Павел Денисыч Мангушев живет всего в десяти верстах от Персиановых, в прекраснейшей усадьбе, ни в чем не уступающей Перкалям. В ней все тенисто, прохладно, изобильно и привольно. Обширный каменный дом, густой, старинный сад, спускающийся террасой к реке, оранжереи, каменные службы, большой конный завод, и кругом — поля, поля и поля. Сам Мангушев — совершенно исковерканный молодой человек, какого только возможно представить себе в наше исковерканное всякими bons и mauvais principes[183] время. Воспитание он получил то же самое, что и Nicolas, то есть те же «краткие начатки» нравственности и религии и то же бессознательно сложившееся убеждение, что человеческая раса разделяется на chevaliers и manants[184]. Хотя между ними шесть лет разницы, но мысли у Мангушева такие же детские, как у Nicolas, и так же подернуты легким слоем разврата. Ни тот, ни другой не подозревают, что оба они — шалопаи; ни тот, ни другой не видят ничего вне того круга, которого содержание исчерпывается чищением ногтей, анализом покроя галстухов, пиджаков и брюк, оценкою кокоток, рысаков и т. д. Единственная разница между ними заключалась в том, что Nicolas готовил себя к дипломатической карьере, а Мангушев, par principe,[185] всему на свете предпочитал la vie de château[186]. В последнее время у нас это уже не редкость. Прежде помещики поселялись в деревнях, потому что там дешевле и привольнее жить, потому что ни Катька, ни Машка, ни Палашка не смеют ни в чем отказать, потому что в поле есть заяц, в лесу — медведь, и т. д. Теперь поселяются в деревнях par principe, для того, чтоб сеять какие-то семена и поддерживать какие-то якобы права… Таким образом, если для Nicolas предстояло проводить в жизни шалопайство дипломатическое, то Мангушев уже два года сряду проводил шалопайство de la vie de château.

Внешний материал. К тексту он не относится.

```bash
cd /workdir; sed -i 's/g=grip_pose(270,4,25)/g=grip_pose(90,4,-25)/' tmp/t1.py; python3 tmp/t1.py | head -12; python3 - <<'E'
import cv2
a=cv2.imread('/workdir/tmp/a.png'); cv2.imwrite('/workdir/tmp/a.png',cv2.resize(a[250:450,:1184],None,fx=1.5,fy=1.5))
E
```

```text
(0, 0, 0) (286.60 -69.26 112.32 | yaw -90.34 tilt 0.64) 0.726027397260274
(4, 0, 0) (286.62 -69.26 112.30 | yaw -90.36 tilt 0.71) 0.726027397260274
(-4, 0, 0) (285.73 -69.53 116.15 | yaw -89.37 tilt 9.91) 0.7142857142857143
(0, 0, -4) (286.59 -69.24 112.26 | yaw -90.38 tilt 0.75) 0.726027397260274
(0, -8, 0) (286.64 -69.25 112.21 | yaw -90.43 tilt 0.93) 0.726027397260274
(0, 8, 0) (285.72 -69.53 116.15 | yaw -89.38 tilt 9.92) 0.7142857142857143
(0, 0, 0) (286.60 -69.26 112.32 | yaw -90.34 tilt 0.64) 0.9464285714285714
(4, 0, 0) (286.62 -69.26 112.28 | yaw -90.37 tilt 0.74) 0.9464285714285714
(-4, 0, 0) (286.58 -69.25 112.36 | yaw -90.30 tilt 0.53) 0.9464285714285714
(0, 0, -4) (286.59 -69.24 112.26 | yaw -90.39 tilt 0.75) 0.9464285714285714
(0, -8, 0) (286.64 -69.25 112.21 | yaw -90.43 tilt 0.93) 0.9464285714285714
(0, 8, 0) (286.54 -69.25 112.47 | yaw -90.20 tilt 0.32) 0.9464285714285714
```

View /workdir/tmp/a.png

— Vous autres, gens de l’épée et de robe[187], — обыкновенно выражался Мангушев, — вы должны администрировать, заботиться о казне, защищать государство от внешних врагов… que sais-je! Nous autres, châtelains, nous devons rester à notre poste![188] Мы должны наблюдать, чтоб здесь, на местах, взошли эти семена… Одним словом, чтоб эти краеугольные камни*…vous concevez?[189]

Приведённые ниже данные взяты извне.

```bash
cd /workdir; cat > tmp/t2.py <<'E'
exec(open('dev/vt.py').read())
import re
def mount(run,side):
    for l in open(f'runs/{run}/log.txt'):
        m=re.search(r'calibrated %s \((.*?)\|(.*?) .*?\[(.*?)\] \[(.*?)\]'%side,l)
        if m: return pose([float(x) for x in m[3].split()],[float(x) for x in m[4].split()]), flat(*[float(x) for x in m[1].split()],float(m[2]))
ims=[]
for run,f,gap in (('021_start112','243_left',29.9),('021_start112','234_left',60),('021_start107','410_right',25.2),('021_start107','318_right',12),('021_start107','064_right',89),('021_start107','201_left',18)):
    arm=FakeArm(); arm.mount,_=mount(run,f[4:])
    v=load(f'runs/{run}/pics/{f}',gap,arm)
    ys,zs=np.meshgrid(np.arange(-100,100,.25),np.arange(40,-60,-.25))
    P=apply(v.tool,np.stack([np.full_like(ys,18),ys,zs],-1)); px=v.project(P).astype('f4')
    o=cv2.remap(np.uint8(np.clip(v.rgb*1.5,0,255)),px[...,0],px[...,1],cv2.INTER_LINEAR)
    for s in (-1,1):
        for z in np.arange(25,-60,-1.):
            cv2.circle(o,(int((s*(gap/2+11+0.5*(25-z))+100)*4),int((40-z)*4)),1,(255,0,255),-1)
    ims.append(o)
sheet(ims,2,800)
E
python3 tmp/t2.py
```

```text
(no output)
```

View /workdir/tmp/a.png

Выражение «краеугольные камни» он как-то особенно подчеркивал и всегда останавливался на нем. Он покручивал свои усики, пристально поглядывал на своего собеседника и умолкал, вполне уверенный, что все, что надлежало сказать, уже высказано. В сущности же, «краеугольные камни», о которых здесь упоминалось, состояли в том, что Мангушев по утрам чистил себе ногти и примеривал галстухи, потом — ездил по соседям или принимал таковых у себя и, наконец, на ночь, зевая, выслушивал рапорты своих: chef de l’administration[190] и chef du haras[191].

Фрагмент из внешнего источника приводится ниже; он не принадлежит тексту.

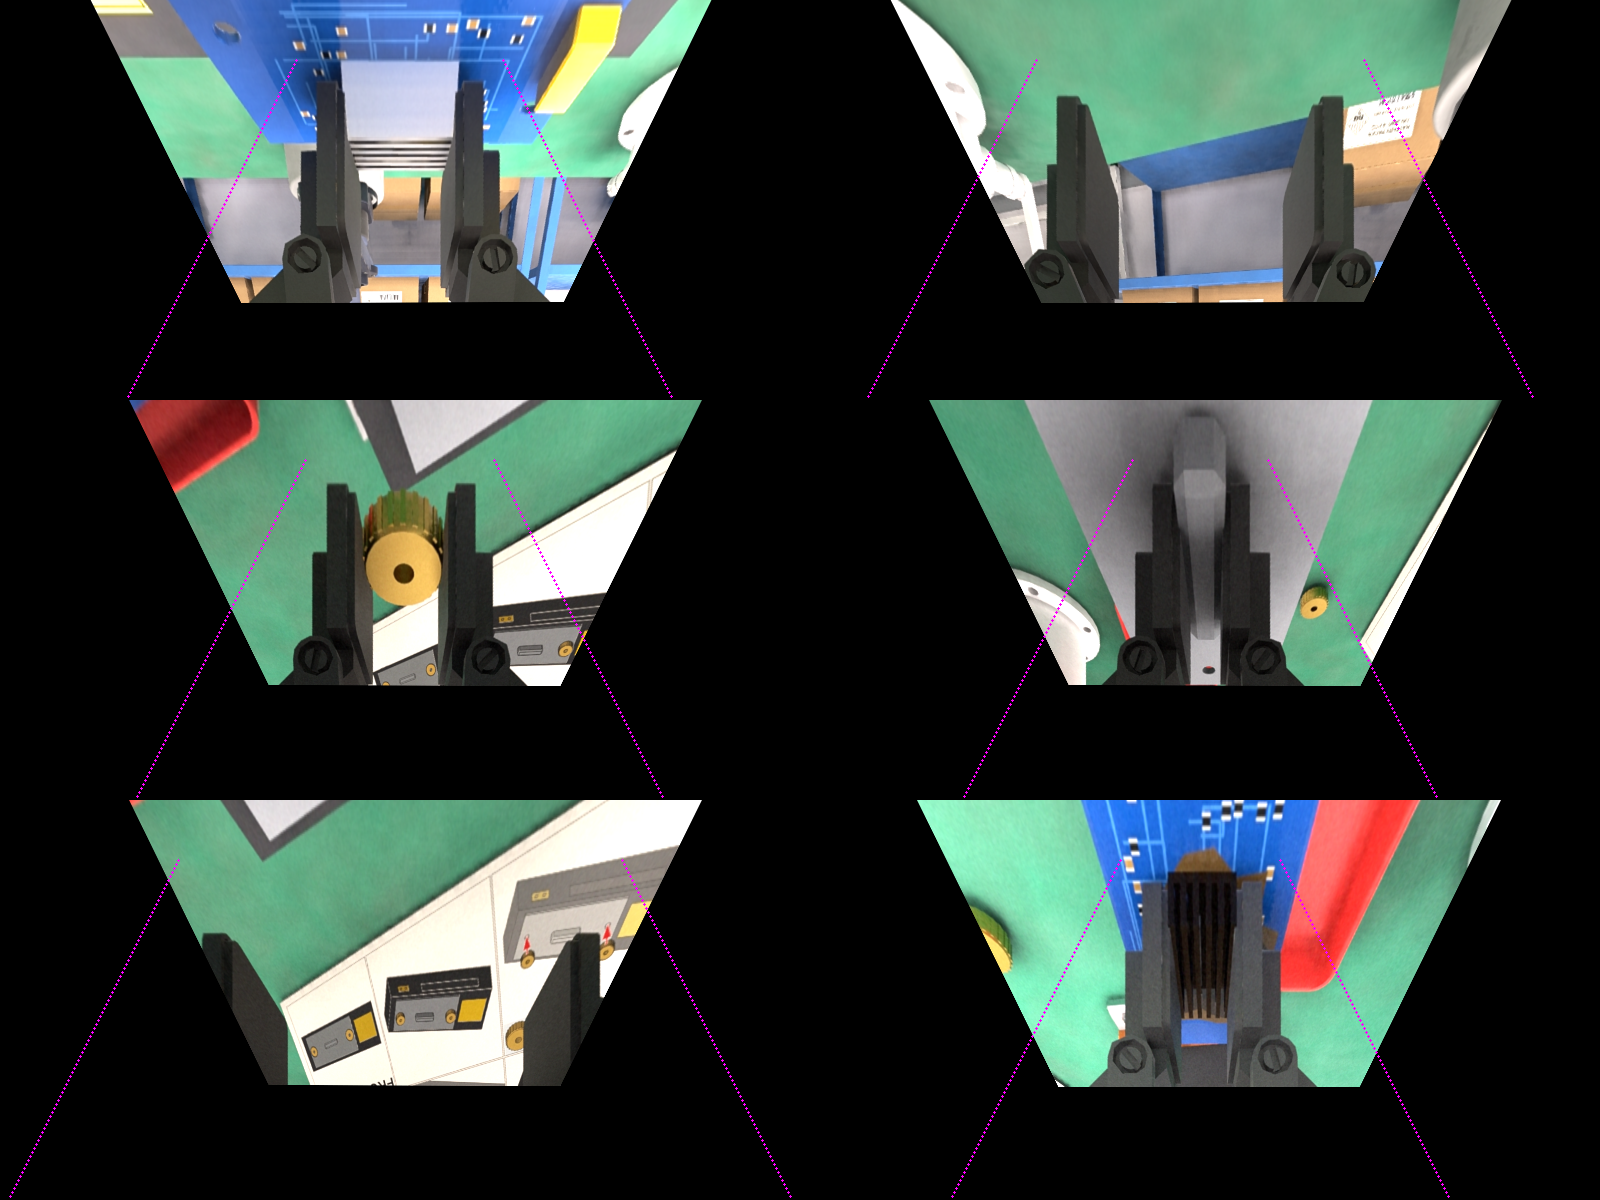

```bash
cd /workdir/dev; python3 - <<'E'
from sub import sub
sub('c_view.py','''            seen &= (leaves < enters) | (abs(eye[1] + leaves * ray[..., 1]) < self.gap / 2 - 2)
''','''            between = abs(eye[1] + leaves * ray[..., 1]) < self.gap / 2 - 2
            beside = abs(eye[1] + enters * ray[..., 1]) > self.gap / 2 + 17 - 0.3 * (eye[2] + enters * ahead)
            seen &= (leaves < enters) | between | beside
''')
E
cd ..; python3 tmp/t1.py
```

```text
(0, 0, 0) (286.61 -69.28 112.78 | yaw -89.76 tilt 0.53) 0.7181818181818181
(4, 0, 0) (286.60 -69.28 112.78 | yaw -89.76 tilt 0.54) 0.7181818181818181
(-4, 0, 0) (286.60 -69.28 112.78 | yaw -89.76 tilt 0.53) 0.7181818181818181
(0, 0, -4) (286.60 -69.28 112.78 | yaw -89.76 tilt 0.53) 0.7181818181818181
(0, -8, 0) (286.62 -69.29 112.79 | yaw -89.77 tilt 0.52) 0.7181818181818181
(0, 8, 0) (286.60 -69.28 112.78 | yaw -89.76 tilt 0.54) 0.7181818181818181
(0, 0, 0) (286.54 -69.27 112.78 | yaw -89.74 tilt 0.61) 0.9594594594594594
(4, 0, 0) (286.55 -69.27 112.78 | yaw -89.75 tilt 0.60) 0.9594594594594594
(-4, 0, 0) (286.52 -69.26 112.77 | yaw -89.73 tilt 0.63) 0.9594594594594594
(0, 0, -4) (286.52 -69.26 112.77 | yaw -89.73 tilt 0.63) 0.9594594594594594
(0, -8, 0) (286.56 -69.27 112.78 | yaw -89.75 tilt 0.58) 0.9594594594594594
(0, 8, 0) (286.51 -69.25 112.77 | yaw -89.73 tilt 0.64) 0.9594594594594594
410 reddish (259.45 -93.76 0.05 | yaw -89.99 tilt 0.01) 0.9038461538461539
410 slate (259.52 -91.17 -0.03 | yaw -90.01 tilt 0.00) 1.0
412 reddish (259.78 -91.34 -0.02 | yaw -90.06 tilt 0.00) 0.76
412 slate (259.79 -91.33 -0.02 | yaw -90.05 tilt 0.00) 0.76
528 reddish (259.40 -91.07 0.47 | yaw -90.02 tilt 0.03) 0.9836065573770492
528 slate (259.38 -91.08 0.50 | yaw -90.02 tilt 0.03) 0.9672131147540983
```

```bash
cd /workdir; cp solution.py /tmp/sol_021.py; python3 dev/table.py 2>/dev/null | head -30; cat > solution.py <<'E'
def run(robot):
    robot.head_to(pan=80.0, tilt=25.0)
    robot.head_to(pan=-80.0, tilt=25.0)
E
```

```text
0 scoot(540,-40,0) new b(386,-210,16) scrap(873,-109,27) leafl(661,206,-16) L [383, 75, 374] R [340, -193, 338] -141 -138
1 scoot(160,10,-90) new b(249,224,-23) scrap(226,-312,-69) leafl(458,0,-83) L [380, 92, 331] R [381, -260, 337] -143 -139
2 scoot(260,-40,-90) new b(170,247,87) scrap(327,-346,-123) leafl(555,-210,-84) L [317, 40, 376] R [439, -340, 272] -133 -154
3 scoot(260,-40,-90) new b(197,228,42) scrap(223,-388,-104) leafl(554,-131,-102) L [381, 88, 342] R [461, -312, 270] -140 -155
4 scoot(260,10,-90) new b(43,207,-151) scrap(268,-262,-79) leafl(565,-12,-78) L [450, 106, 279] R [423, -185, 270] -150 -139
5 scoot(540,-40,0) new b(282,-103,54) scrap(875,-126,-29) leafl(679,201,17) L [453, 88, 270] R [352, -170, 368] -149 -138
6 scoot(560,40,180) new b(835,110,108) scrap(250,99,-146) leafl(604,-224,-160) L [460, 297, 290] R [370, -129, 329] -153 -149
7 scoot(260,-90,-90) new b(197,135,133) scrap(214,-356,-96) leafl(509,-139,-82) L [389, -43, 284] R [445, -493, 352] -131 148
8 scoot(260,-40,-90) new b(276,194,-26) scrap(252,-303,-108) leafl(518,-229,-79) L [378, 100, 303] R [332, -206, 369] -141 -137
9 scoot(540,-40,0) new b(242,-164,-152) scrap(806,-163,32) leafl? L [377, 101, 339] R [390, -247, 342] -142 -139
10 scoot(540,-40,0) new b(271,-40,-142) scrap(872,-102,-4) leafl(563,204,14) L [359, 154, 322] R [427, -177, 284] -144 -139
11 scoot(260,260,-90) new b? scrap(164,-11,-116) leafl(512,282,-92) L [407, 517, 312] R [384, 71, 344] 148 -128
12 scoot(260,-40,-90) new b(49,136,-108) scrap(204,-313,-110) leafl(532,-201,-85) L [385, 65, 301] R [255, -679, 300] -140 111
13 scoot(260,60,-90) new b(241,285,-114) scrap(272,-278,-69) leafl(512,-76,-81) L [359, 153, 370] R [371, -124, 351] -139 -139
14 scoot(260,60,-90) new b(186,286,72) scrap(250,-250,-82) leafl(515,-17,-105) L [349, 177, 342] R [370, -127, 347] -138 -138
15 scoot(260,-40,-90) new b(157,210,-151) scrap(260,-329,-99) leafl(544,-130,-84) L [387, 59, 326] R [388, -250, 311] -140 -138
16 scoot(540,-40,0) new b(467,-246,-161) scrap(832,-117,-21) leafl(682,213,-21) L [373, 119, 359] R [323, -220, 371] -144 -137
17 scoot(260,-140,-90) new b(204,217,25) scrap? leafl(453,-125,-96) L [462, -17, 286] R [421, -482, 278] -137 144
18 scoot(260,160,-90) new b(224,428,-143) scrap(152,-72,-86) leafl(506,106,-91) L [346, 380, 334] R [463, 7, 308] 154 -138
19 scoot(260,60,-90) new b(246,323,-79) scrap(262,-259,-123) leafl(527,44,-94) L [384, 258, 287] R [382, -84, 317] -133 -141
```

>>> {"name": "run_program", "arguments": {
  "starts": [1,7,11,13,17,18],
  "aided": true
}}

— Я, messieurs, не знаю, что такое скука! — выражался он, рассказывая об употреблении своего дня, — моя жизнь — это жизнь труда, забот и распоряжений. Nous autres, simples travailleurs de la civilisation, nous devons à nos descendants de leur transmettre intacts nos fortunes, nos droits et nos noms[192] (Ольга Сергеевна от него заразилась этой фразой, когда рекомендовала «куколке» заняться хозяйством). Поэтому наше место — на нашем посту. Вы, господа военные и господа дипломаты, — вы защищайте отечество и ведите переговоры. A nous — le rôle modeste des civilisateurs[193]. Мы сеем и способствуем прозябению посеянного. Я с утра уж принимаю рапорты, делаю распоряжения, осматриваю постройки, mes bâtisses, хожу на работы… И таким образом проходит целый трудовой день! У меня даже свой суд… Я здесь верховный судья! Все эти люди, которым нечего есть, — все они приходят ко мне и у меня просят работы. Я могу дать, могу и отказать, — стало быть, я прав, говоря, что суд принадлежит мне. У меня нет ни одного безнравственного человека в услужении… parce que la morale, mon cher, — c’est mon cheval de bataille[194]. Я каждому приходящему ко мне наниматься говорю: хорошо, но ты должен быть почтителен! И они почтительны… Все эти краеугольные камни… вы меня понимаете?